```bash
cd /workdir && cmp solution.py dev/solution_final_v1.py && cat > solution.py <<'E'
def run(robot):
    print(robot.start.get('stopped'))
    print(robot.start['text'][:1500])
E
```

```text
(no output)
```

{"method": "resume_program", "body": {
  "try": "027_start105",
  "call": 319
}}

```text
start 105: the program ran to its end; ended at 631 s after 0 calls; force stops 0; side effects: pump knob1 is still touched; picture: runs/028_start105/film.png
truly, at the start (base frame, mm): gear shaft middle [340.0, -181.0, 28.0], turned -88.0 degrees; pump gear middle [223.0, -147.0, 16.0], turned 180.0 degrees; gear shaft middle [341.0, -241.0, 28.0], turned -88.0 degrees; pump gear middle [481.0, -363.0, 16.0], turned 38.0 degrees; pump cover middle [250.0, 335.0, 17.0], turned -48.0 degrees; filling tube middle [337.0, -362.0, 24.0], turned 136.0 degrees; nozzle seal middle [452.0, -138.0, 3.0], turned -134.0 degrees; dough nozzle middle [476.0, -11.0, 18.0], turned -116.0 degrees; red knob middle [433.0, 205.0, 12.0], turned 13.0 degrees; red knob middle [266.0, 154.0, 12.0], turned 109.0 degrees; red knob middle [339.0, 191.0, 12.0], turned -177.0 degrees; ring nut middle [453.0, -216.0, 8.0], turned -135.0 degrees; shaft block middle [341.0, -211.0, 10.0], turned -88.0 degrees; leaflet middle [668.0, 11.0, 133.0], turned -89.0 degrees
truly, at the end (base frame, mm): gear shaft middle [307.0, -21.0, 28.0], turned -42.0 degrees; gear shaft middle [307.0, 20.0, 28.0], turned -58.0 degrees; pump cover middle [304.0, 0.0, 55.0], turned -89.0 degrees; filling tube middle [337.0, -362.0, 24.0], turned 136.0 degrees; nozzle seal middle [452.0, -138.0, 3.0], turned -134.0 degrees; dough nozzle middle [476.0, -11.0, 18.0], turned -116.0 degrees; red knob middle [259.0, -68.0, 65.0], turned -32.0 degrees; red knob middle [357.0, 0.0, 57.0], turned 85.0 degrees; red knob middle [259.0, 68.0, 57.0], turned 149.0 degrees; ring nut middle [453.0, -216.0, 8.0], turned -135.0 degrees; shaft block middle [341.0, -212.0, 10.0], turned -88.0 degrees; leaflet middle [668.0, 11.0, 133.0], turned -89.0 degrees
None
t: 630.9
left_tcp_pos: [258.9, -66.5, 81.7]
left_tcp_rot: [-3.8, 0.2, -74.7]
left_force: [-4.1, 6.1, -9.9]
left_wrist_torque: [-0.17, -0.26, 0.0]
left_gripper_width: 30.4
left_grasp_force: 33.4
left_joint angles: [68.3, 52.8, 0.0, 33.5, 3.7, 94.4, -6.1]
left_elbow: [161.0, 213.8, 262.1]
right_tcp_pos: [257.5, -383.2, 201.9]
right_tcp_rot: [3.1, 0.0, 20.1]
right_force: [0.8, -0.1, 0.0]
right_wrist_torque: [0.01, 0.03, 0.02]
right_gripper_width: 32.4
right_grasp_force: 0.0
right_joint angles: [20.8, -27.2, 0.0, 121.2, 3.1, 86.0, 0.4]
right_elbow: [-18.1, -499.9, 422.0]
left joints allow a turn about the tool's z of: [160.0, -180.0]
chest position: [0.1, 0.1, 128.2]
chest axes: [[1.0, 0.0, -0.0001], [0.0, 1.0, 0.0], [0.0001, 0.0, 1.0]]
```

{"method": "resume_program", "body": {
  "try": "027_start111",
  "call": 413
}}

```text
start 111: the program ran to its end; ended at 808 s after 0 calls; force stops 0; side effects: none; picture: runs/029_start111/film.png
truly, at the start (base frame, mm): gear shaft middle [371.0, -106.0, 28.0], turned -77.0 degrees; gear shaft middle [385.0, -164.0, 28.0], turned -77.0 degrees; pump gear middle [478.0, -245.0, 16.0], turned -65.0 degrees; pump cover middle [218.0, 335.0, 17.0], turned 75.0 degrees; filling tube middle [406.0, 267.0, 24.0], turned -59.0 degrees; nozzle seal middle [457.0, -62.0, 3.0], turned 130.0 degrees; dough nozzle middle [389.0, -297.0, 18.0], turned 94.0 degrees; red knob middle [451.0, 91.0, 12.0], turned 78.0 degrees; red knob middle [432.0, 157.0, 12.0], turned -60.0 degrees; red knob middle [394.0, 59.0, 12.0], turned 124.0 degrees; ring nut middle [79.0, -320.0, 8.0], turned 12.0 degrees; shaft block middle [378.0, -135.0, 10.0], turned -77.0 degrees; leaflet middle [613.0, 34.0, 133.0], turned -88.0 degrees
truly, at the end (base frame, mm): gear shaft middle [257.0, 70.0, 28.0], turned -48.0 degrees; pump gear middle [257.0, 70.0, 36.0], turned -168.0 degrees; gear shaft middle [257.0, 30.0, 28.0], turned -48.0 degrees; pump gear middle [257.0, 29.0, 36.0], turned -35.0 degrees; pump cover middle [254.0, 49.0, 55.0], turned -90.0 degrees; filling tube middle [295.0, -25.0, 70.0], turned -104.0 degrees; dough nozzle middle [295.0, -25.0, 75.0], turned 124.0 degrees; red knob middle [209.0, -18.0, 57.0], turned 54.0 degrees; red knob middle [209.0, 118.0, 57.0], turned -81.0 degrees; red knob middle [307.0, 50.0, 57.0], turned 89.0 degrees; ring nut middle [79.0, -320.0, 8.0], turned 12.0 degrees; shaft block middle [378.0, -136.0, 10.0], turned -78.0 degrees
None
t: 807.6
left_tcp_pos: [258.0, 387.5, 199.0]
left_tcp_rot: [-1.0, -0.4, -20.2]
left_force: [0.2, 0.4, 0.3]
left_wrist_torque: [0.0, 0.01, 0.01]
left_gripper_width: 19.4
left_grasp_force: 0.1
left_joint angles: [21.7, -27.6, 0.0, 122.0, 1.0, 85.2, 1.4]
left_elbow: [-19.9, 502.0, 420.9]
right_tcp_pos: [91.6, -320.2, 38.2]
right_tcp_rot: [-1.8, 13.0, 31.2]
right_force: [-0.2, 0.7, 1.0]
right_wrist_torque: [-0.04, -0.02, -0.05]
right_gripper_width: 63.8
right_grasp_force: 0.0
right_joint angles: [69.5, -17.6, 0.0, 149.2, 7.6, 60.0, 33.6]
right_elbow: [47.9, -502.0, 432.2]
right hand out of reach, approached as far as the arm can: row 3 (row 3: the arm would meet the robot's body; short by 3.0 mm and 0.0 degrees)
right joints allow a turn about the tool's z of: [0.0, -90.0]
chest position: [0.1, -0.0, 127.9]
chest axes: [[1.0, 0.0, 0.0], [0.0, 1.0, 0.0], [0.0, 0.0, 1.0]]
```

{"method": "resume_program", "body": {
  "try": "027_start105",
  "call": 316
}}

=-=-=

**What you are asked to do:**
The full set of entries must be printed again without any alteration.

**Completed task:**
```bash
cd /workdir && cmp solution.py dev/solution_final_v1.py && cat > solution.py <<'E'
def run(robot):
    print(robot.start.get('stopped'))
    print(robot.start['text'][:1500])
E
```

```text
(no output)
```

{"method": "resume_program", "body": {
  "try": "027_start105",
  "call": 319
}}

```text
start 105: the program ran to its end; ended at 631 s after 0 calls; force stops 0; side effects: pump knob1 is still touched; picture: runs/028_start105/film.png
truly, at the start (base frame, mm): gear shaft middle [340.0, -181.0, 28.0], turned -88.0 degrees; pump gear middle [223.0, -147.0, 16.0], turned 180.0 degrees; gear shaft middle [341.0, -241.0, 28.0], turned -88.0 degrees; pump gear middle [481.0, -363.0, 16.0], turned 38.0 degrees; pump cover middle [250.0, 335.0, 17.0], turned -48.0 degrees; filling tube middle [337.0, -362.0, 24.0], turned 136.0 degrees; nozzle seal middle [452.0, -138.0, 3.0], turned -134.0 degrees; dough nozzle middle [476.0, -11.0, 18.0], turned -116.0 degrees; red knob middle [433.0, 205.0, 12.0], turned 13.0 degrees; red knob middle [266.0, 154.0, 12.0], turned 109.0 degrees; red knob middle [339.0, 191.0, 12.0], turned -177.0 degrees; ring nut middle [453.0, -216.0, 8.0], turned -135.0 degrees; shaft block middle [341.0, -211.0, 10.0], turned -88.0 degrees; leaflet middle [668.0, 11.0, 133.0], turned -89.0 degrees
truly, at the end (base frame, mm): gear shaft middle [307.0, -21.0, 28.0], turned -42.0 degrees; gear shaft middle [307.0, 20.0, 28.0], turned -58.0 degrees; pump cover middle [304.0, 0.0, 55.0], turned -89.0 degrees; filling tube middle [337.0, -362.0, 24.0], turned 136.0 degrees; nozzle seal middle [452.0, -138.0, 3.0], turned -134.0 degrees; dough nozzle middle [476.0, -11.0, 18.0], turned -116.0 degrees; red knob middle [259.0, -68.0, 65.0], turned -32.0 degrees; red knob middle [357.0, 0.0, 57.0], turned 85.0 degrees; red knob middle [259.0, 68.0, 57.0], turned 149.0 degrees; ring nut middle [453.0, -216.0, 8.0], turned -135.0 degrees; shaft block middle [341.0, -212.0, 10.0], turned -88.0 degrees; leaflet middle [668.0, 11.0, 133.0], turned -89.0 degrees
None
t: 630.9
left_tcp_pos: [258.9, -66.5, 81.7]
left_tcp_rot: [-3.8, 0.2, -74.7]
left_force: [-4.1, 6.1, -9.9]
left_wrist_torque: [-0.17, -0.26, 0.0]
left_gripper_width: 30.4
left_grasp_force: 33.4
left_joint angles: [68.3, 52.8, 0.0, 33.5, 3.7, 94.4, -6.1]
left_elbow: [161.0, 213.8, 262.1]
right_tcp_pos: [257.5, -383.2, 201.9]
right_tcp_rot: [3.1, 0.0, 20.1]
right_force: [0.8, -0.1, 0.0]
right_wrist_torque: [0.01, 0.03, 0.02]
right_gripper_width: 32.4
right_grasp_force: 0.0
right_joint angles: [20.8, -27.2, 0.0, 121.2, 3.1, 86.0, 0.4]
right_elbow: [-18.1, -499.9, 422.0]
left joints allow a turn about the tool's z of: [160.0, -180.0]
chest position: [0.1, 0.1, 128.2]
chest axes: [[1.0, 0.0, -0.0001], [0.0, 1.0, 0.0], [0.0001, 0.0, 1.0]]
```

{"method": "resume_program", "body": {
  "try": "027_start111",
  "call": 413
}}

```text
start 111: the program ran to its end; ended at 808 s after 0 calls; force stops 0; side effects: none; picture: runs/029_start111/film.png
truly, at the start (base frame, mm): gear shaft middle [371.0, -106.0, 28.0], turned -77.0 degrees; gear shaft middle [385.0, -164.0, 28.0], turned -77.0 degrees; pump gear middle [478.0, -245.0, 16.0], turned -65.0 degrees; pump cover middle [218.0, 335.0, 17.0], turned 75.0 degrees; filling tube middle [406.0, 267.0, 24.0], turned -59.0 degrees; nozzle seal middle [457.0, -62.0, 3.0], turned 130.0 degrees; dough nozzle middle [389.0, -297.0, 18.0], turned 94.0 degrees; red knob middle [451.0, 91.0, 12.0], turned 78.0 degrees; red knob middle [432.0, 157.0, 12.0], turned -60.0 degrees; red knob middle [394.0, 59.0, 12.0], turned 124.0 degrees; ring nut middle [79.0, -320.0, 8.0], turned 12.0 degrees; shaft block middle [378.0, -135.0, 10.0], turned -77.0 degrees; leaflet middle [613.0, 34.0, 133.0], turned -88.0 degrees
truly, at the end (base frame, mm): gear shaft middle [257.0, 70.0, 28.0], turned -48.0 degrees; pump gear middle [257.0, 70.0, 36.0], turned -168.0 degrees; gear shaft middle [257.0, 30.0, 28.0], turned -48.0 degrees; pump gear middle [257.0, 29.0, 36.0], turned -35.0 degrees; pump cover middle [254.0, 49.0, 55.0], turned -90.0 degrees; filling tube middle [295.0, -25.0, 70.0], turned -104.0 degrees; dough nozzle middle [295.0, -25.0, 75.0], turned 124.0 degrees; red knob middle [209.0, -18.0, 57.0], turned 54.0 degrees; red knob middle [209.0, 118.0, 57.0], turned -81.0 degrees; red knob middle [307.0, 50.0, 57.0], turned 89.0 degrees; ring nut middle [79.0, -320.0, 8.0], turned 12.0 degrees; shaft block middle [378.0, -136.0, 10.0], turned -78.0 degrees
None
t: 807.6
left_tcp_pos: [258.0, 387.5, 199.0]
left_tcp_rot: [-1.0, -0.4, -20.2]
left_force: [0.2, 0.4, 0.3]
left_wrist_torque: [0.0, 0.01, 0.01]
left_gripper_width: 19.4
left_grasp_force: 0.1
left_joint angles: [21.7, -27.6, 0.0, 122.0, 1.0, 85.2, 1.4]
left_elbow: [-19.9, 502.0, 420.9]
right_tcp_pos: [91.6, -320.2, 38.2]
right_tcp_rot: [-1.8, 13.0, 31.2]
right_force: [-0.2, 0.7, 1.0]
right_wrist_torque: [-0.04, -0.02, -0.05]
right_gripper_width: 63.8
right_grasp_force: 0.0
right_joint angles: [69.5, -17.6, 0.0, 149.2, 7.6, 60.0, 33.6]
right_elbow: [47.9, -502.0, 432.2]
right hand out of reach, approached as far as the arm can: row 3 (row 3: the arm would meet the robot's body; short by 3.0 mm and 0.0 degrees)
right joints allow a turn about the tool's z of: [0.0, -90.0]
chest position: [0.1, -0.0, 127.9]
chest axes: [[1.0, 0.0, 0.0], [0.0, 1.0, 0.0], [0.0, 0.0, 1.0]]
```

{"method": "resume_program", "body": {
  "try": "027_start105",
  "call": 316
}}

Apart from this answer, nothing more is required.